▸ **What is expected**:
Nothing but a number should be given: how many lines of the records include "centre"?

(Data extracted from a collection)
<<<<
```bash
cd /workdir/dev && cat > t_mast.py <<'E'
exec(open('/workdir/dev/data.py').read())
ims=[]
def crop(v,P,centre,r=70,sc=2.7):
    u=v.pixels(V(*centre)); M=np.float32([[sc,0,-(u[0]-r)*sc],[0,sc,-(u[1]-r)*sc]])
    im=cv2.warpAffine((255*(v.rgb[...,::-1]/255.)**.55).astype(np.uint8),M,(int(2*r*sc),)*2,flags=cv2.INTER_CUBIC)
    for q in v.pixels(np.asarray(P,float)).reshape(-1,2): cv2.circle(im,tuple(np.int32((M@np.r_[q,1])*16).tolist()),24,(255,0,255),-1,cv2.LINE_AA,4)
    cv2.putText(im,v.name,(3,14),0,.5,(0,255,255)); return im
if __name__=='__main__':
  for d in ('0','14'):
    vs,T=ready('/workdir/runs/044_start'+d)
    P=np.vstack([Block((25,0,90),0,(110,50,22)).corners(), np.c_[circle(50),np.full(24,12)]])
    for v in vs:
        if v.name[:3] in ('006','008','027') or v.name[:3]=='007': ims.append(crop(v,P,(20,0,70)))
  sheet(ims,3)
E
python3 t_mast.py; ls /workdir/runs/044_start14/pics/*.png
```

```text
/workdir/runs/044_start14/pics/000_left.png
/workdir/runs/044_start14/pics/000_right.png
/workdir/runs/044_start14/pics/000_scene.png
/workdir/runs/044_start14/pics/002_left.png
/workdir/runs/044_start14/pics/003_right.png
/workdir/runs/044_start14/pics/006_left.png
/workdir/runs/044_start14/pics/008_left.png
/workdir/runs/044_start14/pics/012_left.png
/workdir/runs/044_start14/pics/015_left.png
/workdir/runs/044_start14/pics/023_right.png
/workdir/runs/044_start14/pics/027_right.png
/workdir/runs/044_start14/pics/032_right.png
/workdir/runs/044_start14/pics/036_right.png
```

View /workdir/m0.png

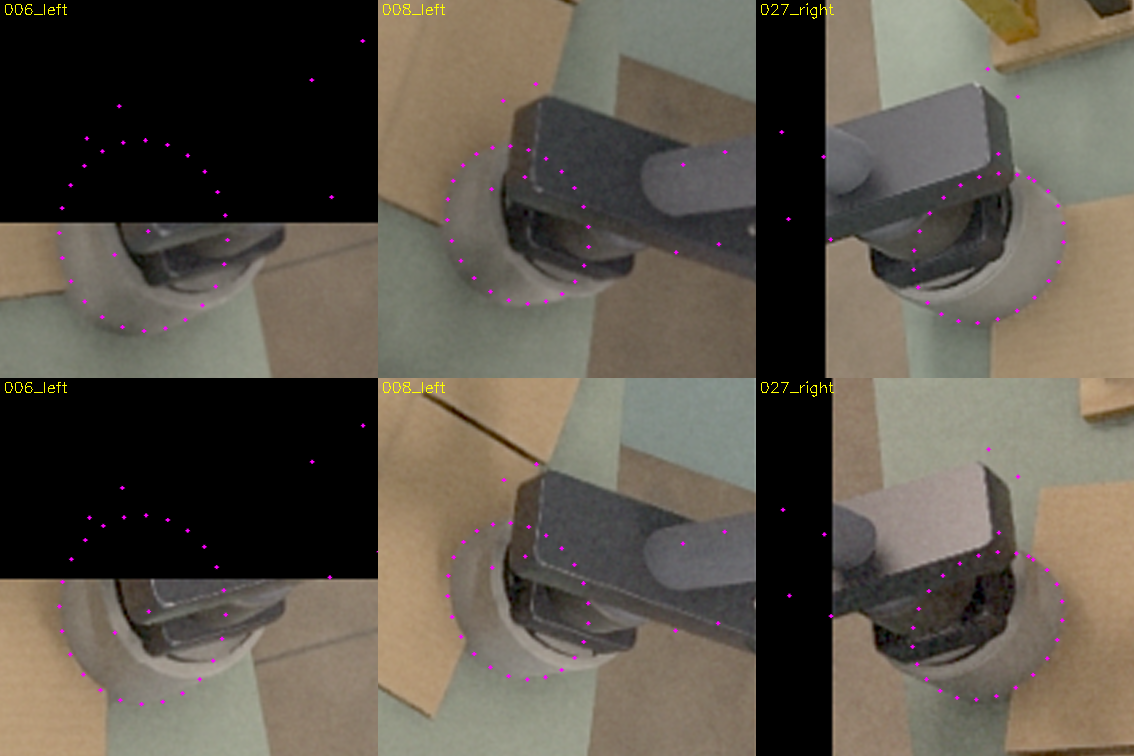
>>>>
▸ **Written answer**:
2